Proton Experimental is usually ready around the time the upstream features land, unless the Wine/Proton bits that need to be developed are particularly complicated...
...and where DX12 is involved, this development falls in the VKD3D lib, which translates DX12 to Vulkan and iirc has been very busy with RT already (after all the features where already around to use, just hidden behind flags)
for now it's hidden behing a flag in upstream VKD3D, but Valve can patch the copy shipped with proton or pass the flag automatically
https://github.com/HansKristian-Work/vkd3d-proton/releases
QuoteVKD3D_CONFIG=dxr now enables DXR 1.1 as well. dxr11 is kept for compat
[...]
NOTE: VKD3D_CONFIG=dxr11 is required to enable DXR 1.1 for now.
and they clearly have DXR 1.1 available already, just not sure if with any missing bits
Last edited by Marlock on 14 June 2023 at 9:11 pm UTC
Quoting: ArehandoroI have an RX 5700 (Not sure if XT), that means it does not have Ray Tracing cores, right? Would I lose a lot of performance if I were to enable it on a game? I mainly want to play Cyberpunk with it.if games with RT support get too heavy on your machine, you'll still be able to toggle RT off via in-game settings
and most likely the driver will get a flag to force-disable RT too, since it's such a resource hog, in case a game doesn't let you tweak it the nice way
you should test it and see what happens
Quoting: MarlockQuoting: ArehandoroI have an RX 5700 (Not sure if XT), that means it does not have Ray Tracing cores, right? Would I lose a lot of performance if I were to enable it on a game? I mainly want to play Cyberpunk with it.if games with RT support get too heavy on your machine, you'll still be able to toggle RT off via in-game settings
and most likely the driver will get a flag to force-disable RT too, since it's such a resource hog, in case a game doesn't let you tweak it the nice way
you should test it and see what happens
Since the RX 5000 series has no hardware support for raytracing and therefore no support for the needed Vulkan extensions raytracing will most likely be disabled on systems without compatible hardware. Cyberpunk is a very demanding game even with raytracing disabled. It is also one of the games that makes heavy use of raytracing once it is enabled. You are lucky if you can get the game running at good quality and performance without raytracing.

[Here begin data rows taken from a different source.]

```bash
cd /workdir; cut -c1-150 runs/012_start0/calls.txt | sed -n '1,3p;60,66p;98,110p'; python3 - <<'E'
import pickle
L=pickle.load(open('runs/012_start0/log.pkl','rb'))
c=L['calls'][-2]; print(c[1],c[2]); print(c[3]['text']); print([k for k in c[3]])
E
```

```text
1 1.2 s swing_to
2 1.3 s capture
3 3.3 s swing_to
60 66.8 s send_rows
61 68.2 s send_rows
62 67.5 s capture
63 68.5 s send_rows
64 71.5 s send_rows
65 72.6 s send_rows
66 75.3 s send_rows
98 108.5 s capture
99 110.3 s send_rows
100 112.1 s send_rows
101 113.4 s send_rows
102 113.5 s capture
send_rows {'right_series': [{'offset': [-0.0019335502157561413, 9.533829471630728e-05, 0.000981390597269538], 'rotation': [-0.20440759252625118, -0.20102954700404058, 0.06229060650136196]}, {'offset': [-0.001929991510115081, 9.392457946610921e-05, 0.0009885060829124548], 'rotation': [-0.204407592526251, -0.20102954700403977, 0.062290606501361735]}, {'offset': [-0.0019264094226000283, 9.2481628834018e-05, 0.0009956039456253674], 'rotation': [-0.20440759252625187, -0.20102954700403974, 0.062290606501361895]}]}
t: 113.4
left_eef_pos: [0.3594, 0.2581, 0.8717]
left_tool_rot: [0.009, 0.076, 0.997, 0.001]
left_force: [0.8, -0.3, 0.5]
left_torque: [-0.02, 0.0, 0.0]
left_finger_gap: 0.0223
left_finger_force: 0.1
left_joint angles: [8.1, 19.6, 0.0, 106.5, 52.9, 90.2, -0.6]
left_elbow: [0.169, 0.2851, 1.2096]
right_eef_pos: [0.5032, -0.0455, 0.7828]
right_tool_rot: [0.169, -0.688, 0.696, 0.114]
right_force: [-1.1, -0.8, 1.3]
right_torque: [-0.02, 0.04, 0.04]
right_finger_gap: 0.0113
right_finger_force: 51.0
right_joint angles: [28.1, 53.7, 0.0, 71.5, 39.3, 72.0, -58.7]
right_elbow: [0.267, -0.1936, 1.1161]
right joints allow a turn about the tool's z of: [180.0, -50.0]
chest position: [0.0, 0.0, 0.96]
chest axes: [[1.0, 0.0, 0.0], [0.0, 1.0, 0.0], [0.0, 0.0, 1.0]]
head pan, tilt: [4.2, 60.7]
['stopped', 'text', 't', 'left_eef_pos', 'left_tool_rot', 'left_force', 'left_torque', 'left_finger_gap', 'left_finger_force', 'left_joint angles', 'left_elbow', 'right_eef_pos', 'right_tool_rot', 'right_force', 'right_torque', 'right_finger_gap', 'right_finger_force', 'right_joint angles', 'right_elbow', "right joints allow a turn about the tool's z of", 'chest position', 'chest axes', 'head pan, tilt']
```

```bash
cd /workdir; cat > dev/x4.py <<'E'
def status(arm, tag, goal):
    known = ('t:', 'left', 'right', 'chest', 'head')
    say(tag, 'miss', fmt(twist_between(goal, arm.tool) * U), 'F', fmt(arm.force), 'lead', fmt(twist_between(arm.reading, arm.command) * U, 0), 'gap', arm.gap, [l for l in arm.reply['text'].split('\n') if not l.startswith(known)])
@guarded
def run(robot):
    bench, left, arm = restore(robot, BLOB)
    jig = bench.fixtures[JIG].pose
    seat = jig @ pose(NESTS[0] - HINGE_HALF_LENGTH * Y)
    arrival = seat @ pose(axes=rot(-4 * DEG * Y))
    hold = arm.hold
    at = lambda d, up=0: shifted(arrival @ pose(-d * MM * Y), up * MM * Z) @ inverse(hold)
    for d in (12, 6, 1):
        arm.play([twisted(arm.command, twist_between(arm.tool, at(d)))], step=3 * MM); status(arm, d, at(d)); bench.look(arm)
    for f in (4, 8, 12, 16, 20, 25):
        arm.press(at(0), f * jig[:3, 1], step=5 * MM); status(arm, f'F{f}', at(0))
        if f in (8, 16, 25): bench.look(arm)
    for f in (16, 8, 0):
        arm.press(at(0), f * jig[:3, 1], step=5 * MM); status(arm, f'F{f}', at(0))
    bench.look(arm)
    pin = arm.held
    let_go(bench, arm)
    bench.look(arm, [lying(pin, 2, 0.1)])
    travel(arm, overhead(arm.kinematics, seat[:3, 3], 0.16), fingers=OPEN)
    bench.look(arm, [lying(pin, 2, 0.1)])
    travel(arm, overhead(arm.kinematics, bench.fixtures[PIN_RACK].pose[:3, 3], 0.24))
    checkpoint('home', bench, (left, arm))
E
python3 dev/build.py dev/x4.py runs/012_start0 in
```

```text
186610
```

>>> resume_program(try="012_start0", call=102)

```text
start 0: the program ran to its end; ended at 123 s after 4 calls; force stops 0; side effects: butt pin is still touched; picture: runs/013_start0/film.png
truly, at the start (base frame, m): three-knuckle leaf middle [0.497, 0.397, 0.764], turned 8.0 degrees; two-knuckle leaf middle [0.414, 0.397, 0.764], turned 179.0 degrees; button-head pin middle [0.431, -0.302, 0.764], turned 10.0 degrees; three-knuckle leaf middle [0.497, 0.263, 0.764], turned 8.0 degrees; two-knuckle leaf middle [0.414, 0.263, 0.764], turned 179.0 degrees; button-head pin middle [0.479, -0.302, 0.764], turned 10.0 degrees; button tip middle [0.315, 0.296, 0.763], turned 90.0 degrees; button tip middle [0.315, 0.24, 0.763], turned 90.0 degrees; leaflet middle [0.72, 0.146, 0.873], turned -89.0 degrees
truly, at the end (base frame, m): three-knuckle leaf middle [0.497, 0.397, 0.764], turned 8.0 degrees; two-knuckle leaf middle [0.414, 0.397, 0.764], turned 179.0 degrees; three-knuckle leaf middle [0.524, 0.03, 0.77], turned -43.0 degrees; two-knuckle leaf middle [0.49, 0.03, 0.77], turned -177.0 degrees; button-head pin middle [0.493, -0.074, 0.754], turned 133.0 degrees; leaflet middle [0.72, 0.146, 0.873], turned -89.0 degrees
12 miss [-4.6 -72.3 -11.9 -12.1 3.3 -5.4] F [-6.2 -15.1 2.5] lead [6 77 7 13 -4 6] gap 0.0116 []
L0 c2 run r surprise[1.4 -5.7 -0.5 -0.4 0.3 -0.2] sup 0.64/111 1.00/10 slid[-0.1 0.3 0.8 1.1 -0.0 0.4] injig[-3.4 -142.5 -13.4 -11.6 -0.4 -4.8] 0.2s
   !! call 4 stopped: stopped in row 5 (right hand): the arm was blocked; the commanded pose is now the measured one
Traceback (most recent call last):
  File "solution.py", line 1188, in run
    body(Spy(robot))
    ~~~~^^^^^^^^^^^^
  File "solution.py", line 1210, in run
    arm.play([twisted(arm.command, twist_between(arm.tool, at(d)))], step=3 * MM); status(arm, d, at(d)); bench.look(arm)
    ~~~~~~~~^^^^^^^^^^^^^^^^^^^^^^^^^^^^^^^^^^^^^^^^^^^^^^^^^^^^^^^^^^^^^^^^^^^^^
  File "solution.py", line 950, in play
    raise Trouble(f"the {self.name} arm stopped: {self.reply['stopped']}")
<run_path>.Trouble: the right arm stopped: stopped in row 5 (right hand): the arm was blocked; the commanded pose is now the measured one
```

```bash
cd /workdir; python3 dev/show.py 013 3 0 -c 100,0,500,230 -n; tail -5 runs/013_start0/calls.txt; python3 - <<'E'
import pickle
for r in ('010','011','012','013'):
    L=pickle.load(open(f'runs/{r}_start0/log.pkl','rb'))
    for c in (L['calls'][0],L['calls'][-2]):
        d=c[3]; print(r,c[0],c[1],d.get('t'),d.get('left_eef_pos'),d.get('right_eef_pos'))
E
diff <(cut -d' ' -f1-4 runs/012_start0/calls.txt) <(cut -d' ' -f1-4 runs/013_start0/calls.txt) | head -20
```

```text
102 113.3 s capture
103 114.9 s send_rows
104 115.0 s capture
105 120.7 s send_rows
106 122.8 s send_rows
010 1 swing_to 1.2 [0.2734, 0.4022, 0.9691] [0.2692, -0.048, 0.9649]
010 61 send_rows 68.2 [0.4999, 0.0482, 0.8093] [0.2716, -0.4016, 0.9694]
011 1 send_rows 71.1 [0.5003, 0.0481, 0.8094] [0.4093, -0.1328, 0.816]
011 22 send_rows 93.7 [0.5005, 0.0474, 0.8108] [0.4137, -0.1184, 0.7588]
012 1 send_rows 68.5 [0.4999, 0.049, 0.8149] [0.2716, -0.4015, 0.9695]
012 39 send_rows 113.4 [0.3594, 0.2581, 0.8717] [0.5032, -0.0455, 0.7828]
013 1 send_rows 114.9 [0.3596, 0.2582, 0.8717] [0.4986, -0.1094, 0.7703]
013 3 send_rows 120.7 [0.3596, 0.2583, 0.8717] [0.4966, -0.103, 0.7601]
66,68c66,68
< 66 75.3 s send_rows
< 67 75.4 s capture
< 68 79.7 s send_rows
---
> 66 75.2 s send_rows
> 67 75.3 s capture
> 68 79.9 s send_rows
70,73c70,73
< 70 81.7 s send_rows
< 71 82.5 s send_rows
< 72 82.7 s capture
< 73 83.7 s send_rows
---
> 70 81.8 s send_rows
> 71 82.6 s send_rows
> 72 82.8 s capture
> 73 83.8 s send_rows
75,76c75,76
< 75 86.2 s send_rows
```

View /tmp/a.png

Performance of ray tracing is still not usable without upscaling even on 7900 XTX, but at least it's a fun experiment.
Last edited by Shmerl on 15 June 2023 at 5:12 am UTC
Quoting: ripper81358It is also one of the games that makes heavy use of raytracing once it is enabled. You are lucky if you can get the game running at good quality and performance without raytracing.
I must be very lucky indeed... I can play it at ~60FPS, more settings in high that in medium, and at 1440p since launch day... :O
Quoting: ArehandoroI have an RX 5700 (Not sure if XT), that means it does not have Ray Tracing cores, right? Would I lose a lot of performance if I were to enable it on a game? I mainly want to play Cyberpunk with it.
Actually, you can emulate ray tracing on older card. Of course, performance is bad, but you can somehow make it playable using lower resolution + FSR.
https://linuxgamingcentral.com/posts/portal-rtx-playable-on-amd/
It's like a car manufacturer claim they can make "flying" cars now that lift up to 10 CM above ground and charging a lot more for it because they got to this "technology" sooner than competition! 10 CM above ground is as much a "flying car" as amount of "RT" today in recent games. 4090 ($1600 BTW) runs 20 fps with "real" RT (Cyberoverhyped 2077 Path Tracing).
RT is absolutely not ready and needs YEARS more to be able to enter mainstream video cards. So far majority of RT games have terrible performance even outside "RT" scenes. RT so far has destroyed game optimization because devs will assume people will just turn on DLSS/FSR not knowing what even are these (they add blur to games particularly when you move around, as opposed to native rendering) so they would not optimize as much as before.